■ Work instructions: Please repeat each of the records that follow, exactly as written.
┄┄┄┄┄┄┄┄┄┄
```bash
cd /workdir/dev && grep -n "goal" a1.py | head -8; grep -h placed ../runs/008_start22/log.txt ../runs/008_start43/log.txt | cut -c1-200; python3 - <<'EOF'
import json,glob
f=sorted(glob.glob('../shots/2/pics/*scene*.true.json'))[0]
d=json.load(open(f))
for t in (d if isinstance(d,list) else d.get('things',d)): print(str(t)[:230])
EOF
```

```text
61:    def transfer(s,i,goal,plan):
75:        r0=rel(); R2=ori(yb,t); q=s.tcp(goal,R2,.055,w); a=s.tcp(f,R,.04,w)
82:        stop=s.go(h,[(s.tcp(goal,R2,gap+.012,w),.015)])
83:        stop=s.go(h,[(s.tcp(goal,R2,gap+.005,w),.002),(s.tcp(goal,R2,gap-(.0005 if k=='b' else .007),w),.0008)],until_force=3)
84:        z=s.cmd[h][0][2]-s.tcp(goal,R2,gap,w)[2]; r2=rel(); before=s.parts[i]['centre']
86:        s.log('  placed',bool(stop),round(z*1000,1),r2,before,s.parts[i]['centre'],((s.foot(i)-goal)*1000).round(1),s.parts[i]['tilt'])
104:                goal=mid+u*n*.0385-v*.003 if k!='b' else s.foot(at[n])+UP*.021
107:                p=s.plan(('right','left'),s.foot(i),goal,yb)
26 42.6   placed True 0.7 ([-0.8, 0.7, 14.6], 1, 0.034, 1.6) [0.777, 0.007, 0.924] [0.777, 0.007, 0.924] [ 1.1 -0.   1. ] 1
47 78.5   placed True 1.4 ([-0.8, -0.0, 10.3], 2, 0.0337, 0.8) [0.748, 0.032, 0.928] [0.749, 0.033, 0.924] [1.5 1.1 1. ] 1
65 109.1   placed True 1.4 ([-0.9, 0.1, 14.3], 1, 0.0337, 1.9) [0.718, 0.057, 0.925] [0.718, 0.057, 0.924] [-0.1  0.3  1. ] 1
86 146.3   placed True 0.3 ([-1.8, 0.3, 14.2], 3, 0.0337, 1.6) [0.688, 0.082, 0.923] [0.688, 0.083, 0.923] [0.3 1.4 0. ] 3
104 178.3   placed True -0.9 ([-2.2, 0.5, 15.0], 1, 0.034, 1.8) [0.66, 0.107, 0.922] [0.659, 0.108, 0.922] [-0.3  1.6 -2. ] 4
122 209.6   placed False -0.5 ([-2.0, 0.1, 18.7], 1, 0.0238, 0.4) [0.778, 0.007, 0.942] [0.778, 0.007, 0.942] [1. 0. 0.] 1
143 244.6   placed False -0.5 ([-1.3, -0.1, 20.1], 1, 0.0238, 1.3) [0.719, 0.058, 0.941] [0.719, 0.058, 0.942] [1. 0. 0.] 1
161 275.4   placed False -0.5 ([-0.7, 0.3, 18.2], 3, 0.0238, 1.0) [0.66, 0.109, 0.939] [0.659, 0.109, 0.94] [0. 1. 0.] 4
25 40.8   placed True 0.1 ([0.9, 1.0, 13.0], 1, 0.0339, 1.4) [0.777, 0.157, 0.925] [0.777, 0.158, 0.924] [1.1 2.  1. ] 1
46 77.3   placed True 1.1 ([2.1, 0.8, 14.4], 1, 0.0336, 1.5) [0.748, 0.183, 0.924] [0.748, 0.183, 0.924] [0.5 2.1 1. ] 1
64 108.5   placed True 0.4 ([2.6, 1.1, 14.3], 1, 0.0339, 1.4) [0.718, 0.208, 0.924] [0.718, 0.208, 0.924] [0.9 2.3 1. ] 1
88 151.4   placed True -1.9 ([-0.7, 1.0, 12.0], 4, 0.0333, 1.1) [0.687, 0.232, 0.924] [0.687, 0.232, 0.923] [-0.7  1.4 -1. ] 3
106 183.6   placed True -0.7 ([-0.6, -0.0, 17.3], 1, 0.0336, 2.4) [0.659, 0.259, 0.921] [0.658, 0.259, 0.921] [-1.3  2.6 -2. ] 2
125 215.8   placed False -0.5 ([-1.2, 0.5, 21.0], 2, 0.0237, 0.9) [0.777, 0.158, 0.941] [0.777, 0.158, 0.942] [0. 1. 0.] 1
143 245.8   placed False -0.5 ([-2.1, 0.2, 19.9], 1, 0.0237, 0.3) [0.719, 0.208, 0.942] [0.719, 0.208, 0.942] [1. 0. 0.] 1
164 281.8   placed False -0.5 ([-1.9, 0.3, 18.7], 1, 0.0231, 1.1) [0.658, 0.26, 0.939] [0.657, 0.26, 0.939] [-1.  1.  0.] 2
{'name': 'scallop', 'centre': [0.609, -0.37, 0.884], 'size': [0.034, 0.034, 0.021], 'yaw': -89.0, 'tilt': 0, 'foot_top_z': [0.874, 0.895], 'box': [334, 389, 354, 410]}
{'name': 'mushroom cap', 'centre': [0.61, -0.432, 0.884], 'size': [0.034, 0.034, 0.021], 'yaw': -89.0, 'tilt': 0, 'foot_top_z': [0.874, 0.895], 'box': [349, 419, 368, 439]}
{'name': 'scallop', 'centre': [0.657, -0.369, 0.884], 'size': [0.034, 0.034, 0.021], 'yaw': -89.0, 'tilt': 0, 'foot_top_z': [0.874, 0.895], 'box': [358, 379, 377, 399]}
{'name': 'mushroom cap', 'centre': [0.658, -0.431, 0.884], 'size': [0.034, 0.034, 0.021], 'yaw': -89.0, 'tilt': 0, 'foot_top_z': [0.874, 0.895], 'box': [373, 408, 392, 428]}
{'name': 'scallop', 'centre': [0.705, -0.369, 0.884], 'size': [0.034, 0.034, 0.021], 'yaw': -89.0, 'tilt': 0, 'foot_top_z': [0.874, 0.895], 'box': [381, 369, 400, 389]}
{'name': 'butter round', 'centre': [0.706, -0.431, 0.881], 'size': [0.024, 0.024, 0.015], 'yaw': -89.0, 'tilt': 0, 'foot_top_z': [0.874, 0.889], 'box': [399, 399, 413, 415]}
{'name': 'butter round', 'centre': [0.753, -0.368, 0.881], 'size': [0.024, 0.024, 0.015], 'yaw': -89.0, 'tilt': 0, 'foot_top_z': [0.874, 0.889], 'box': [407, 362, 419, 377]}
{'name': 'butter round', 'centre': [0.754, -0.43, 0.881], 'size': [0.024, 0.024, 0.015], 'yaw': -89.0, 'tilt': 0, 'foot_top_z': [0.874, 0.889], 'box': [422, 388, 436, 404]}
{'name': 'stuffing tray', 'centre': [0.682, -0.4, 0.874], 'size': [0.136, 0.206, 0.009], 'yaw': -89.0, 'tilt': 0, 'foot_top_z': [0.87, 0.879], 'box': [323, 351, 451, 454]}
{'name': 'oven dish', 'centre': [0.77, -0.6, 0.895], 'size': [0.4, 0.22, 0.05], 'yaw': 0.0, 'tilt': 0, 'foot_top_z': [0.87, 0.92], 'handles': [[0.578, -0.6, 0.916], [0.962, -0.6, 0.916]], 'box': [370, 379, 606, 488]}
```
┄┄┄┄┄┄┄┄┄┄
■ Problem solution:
```bash
cd /workdir/dev && grep -n "goal" a1.py | head -8; grep -h placed ../runs/008_start22/log.txt ../runs/008_start43/log.txt | cut -c1-200; python3 - <<'EOF'
import json,glob
f=sorted(glob.glob('../shots/2/pics/*scene*.true.json'))[0]
d=json.load(open(f))
for t in (d if isinstance(d,list) else d.get('things',d)): print(str(t)[:230])
EOF
```

```text
61:    def transfer(s,i,goal,plan):
75:        r0=rel(); R2=ori(yb,t); q=s.tcp(goal,R2,.055,w); a=s.tcp(f,R,.04,w)
82:        stop=s.go(h,[(s.tcp(goal,R2,gap+.012,w),.015)])
83:        stop=s.go(h,[(s.tcp(goal,R2,gap+.005,w),.002),(s.tcp(goal,R2,gap-(.0005 if k=='b' else .007),w),.0008)],until_force=3)
84:        z=s.cmd[h][0][2]-s.tcp(goal,R2,gap,w)[2]; r2=rel(); before=s.parts[i]['centre']
86:        s.log('  placed',bool(stop),round(z*1000,1),r2,before,s.parts[i]['centre'],((s.foot(i)-goal)*1000).round(1),s.parts[i]['tilt'])
104:                goal=mid+u*n*.0385-v*.003 if k!='b' else s.foot(at[n])+UP*.021
107:                p=s.plan(('right','left'),s.foot(i),goal,yb)
26 42.6   placed True 0.7 ([-0.8, 0.7, 14.6], 1, 0.034, 1.6) [0.777, 0.007, 0.924] [0.777, 0.007, 0.924] [ 1.1 -0.   1. ] 1
47 78.5   placed True 1.4 ([-0.8, -0.0, 10.3], 2, 0.0337, 0.8) [0.748, 0.032, 0.928] [0.749, 0.033, 0.924] [1.5 1.1 1. ] 1
65 109.1   placed True 1.4 ([-0.9, 0.1, 14.3], 1, 0.0337, 1.9) [0.718, 0.057, 0.925] [0.718, 0.057, 0.924] [-0.1  0.3  1. ] 1
86 146.3   placed True 0.3 ([-1.8, 0.3, 14.2], 3, 0.0337, 1.6) [0.688, 0.082, 0.923] [0.688, 0.083, 0.923] [0.3 1.4 0. ] 3
104 178.3   placed True -0.9 ([-2.2, 0.5, 15.0], 1, 0.034, 1.8) [0.66, 0.107, 0.922] [0.659, 0.108, 0.922] [-0.3  1.6 -2. ] 4
122 209.6   placed False -0.5 ([-2.0, 0.1, 18.7], 1, 0.0238, 0.4) [0.778, 0.007, 0.942] [0.778, 0.007, 0.942] [1. 0. 0.] 1
143 244.6   placed False -0.5 ([-1.3, -0.1, 20.1], 1, 0.0238, 1.3) [0.719, 0.058, 0.941] [0.719, 0.058, 0.942] [1. 0. 0.] 1
161 275.4   placed False -0.5 ([-0.7, 0.3, 18.2], 3, 0.0238, 1.0) [0.66, 0.109, 0.939] [0.659, 0.109, 0.94] [0. 1. 0.] 4
25 40.8   placed True 0.1 ([0.9, 1.0, 13.0], 1, 0.0339, 1.4) [0.777, 0.157, 0.925] [0.777, 0.158, 0.924] [1.1 2.  1. ] 1
46 77.3   placed True 1.1 ([2.1, 0.8, 14.4], 1, 0.0336, 1.5) [0.748, 0.183, 0.924] [0.748, 0.183, 0.924] [0.5 2.1 1. ] 1
64 108.5   placed True 0.4 ([2.6, 1.1, 14.3], 1, 0.0339, 1.4) [0.718, 0.208, 0.924] [0.718, 0.208, 0.924] [0.9 2.3 1. ] 1
88 151.4   placed True -1.9 ([-0.7, 1.0, 12.0], 4, 0.0333, 1.1) [0.687, 0.232, 0.924] [0.687, 0.232, 0.923] [-0.7  1.4 -1. ] 3
106 183.6   placed True -0.7 ([-0.6, -0.0, 17.3], 1, 0.0336, 2.4) [0.659, 0.259, 0.921] [0.658, 0.259, 0.921] [-1.3  2.6 -2. ] 2
125 215.8   placed False -0.5 ([-1.2, 0.5, 21.0], 2, 0.0237, 0.9) [0.777, 0.158, 0.941] [0.777, 0.158, 0.942] [0. 1. 0.] 1
143 245.8   placed False -0.5 ([-2.1, 0.2, 19.9], 1, 0.0237, 0.3) [0.719, 0.208, 0.942] [0.719, 0.208, 0.942] [1. 0. 0.] 1
164 281.8   placed False -0.5 ([-1.9, 0.3, 18.7], 1, 0.0231, 1.1) [0.658, 0.26, 0.939] [0.657, 0.26, 0.939] [-1.  1.  0.] 2
{'name': 'scallop', 'centre': [0.609, -0.37, 0.884], 'size': [0.034, 0.034, 0.021], 'yaw': -89.0, 'tilt': 0, 'foot_top_z': [0.874, 0.895], 'box': [334, 389, 354, 410]}
{'name': 'mushroom cap', 'centre': [0.61, -0.432, 0.884], 'size': [0.034, 0.034, 0.021], 'yaw': -89.0, 'tilt': 0, 'foot_top_z': [0.874, 0.895], 'box': [349, 419, 368, 439]}
{'name': 'scallop', 'centre': [0.657, -0.369, 0.884], 'size': [0.034, 0.034, 0.021], 'yaw': -89.0, 'tilt': 0, 'foot_top_z': [0.874, 0.895], 'box': [358, 379, 377, 399]}
{'name': 'mushroom cap', 'centre': [0.658, -0.431, 0.884], 'size': [0.034, 0.034, 0.021], 'yaw': -89.0, 'tilt': 0, 'foot_top_z': [0.874, 0.895], 'box': [373, 408, 392, 428]}
{'name': 'scallop', 'centre': [0.705, -0.369, 0.884], 'size': [0.034, 0.034, 0.021], 'yaw': -89.0, 'tilt': 0, 'foot_top_z': [0.874, 0.895], 'box': [381, 369, 400, 389]}
{'name': 'butter round', 'centre': [0.706, -0.431, 0.881], 'size': [0.024, 0.024, 0.015], 'yaw': -89.0, 'tilt': 0, 'foot_top_z': [0.874, 0.889], 'box': [399, 399, 413, 415]}
{'name': 'butter round', 'centre': [0.753, -0.368, 0.881], 'size': [0.024, 0.024, 0.015], 'yaw': -89.0, 'tilt': 0, 'foot_top_z': [0.874, 0.889], 'box': [407, 362, 419, 377]}
{'name': 'butter round', 'centre': [0.754, -0.43, 0.881], 'size': [0.024, 0.024, 0.015], 'yaw': -89.0, 'tilt': 0, 'foot_top_z': [0.874, 0.889], 'box': [422, 388, 436, 404]}
{'name': 'stuffing tray', 'centre': [0.682, -0.4, 0.874], 'size': [0.136, 0.206, 0.009], 'yaw': -89.0, 'tilt': 0, 'foot_top_z': [0.87, 0.879], 'box': [323, 351, 451, 454]}
{'name': 'oven dish', 'centre': [0.77, -0.6, 0.895], 'size': [0.4, 0.22, 0.05], 'yaw': 0.0, 'tilt': 0, 'foot_top_z': [0.87, 0.92], 'handles': [[0.578, -0.6, 0.916], [0.962, -0.6, 0.916]], 'box': [370, 379, 606, 488]}
```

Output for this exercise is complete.